Los estadounidenses, después de cada error y tropiezo, aprenden no precisamente las lecciones «equivocadas», sino las que les permiten sentir que han avanzado al retroceder. Sí, fue malo, pero aprendieron lecciones. Aprendieron estas lecciones ellos mismos, de fotografías. Hay muchas maneras de ver. La foto de la Chica del Napalm les mostró: Esto es lo que están haciendo . Preguntó a los ojos preparados: » ¿Es esto en lo que quieren convertirse?» . No dijo a oídos renuentes: «Esto es lo que son y, dado que aprenderán las lecciones equivocadas, seguirán siendo «.

Los estadounidenses siempre aprenden la lección. Y para medir su progreso, invierten en rastrear, a través de los principales medios de comunicación, las vidas de uno o dos civiles seleccionados por ocupación. La Chica del Napalm. Malala. Las organizaciones de noticias estadounidenses informan sobre sus vidas amorosas; funcionarios del gobierno los invitan a dar charlas que combinan el futuro de Estados Unidos con el del país que acaba de destruir. Estas personas elegidas, estos símbolos, nos muestran dónde estamos —siempre lo suficientemente avanzados como para que elijan vivir entre nosotros— en nuestro arco de redención.
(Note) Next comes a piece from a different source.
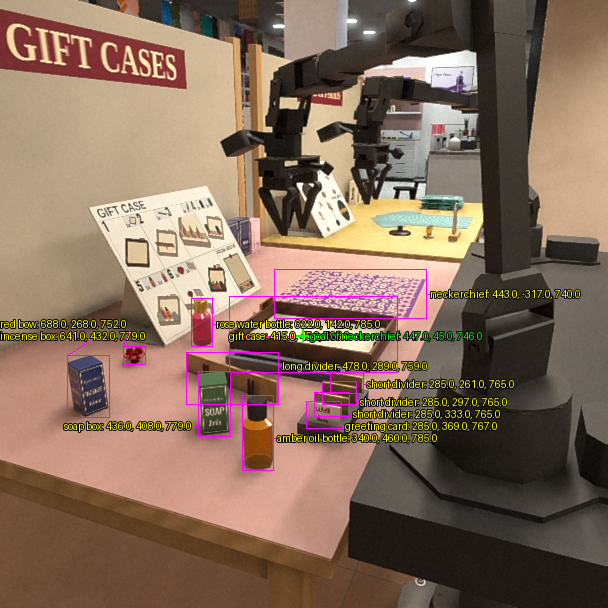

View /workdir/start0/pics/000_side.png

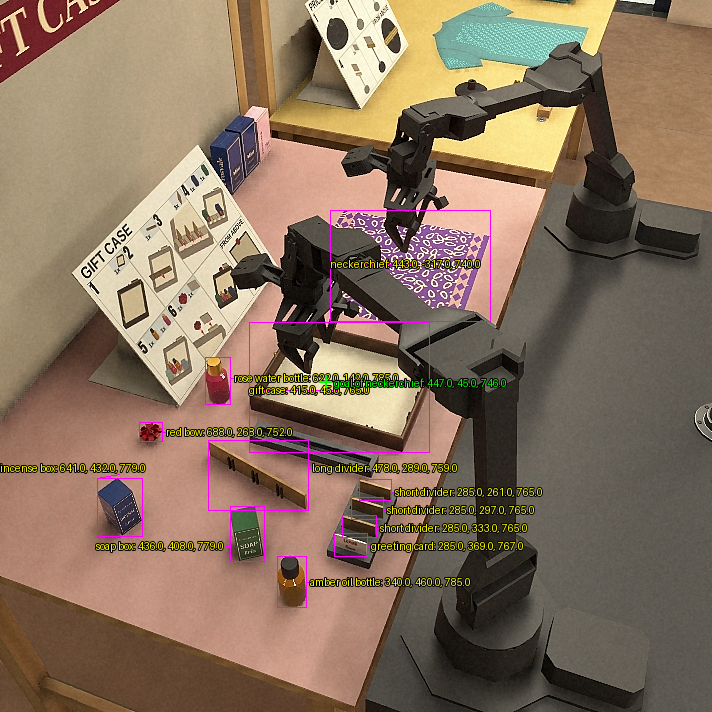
Algunos lectores encontrarán esto poco generoso, y les pido que consideren que el antirracismo (y gran parte del discurso antibélico) es, en esencia, una industria de autoayuda. El modelo es la reforma, desde dentro. Cuando no funciona, se apela con más fuerza: la manera de acabar con todo el daño del mundo es convencer a quienes lo hacen para que te vean . Y una vez que te vean , te escucharán. Esto es especialmente conveniente, ya que presupone que las personas implicadas en el daño simplemente no saben lo que hacen. Que no reconozcan tu humanidad no refleja decadencia moral, sino una negligencia honesta. El camino para salir del infierno comienza con una fotografía; con cada país que destruye, Estados Unidos se acerca más a no volver a hacerlo nunca más. Es la historia que los estadounidenses desean, una esperanza en la que pueden creer.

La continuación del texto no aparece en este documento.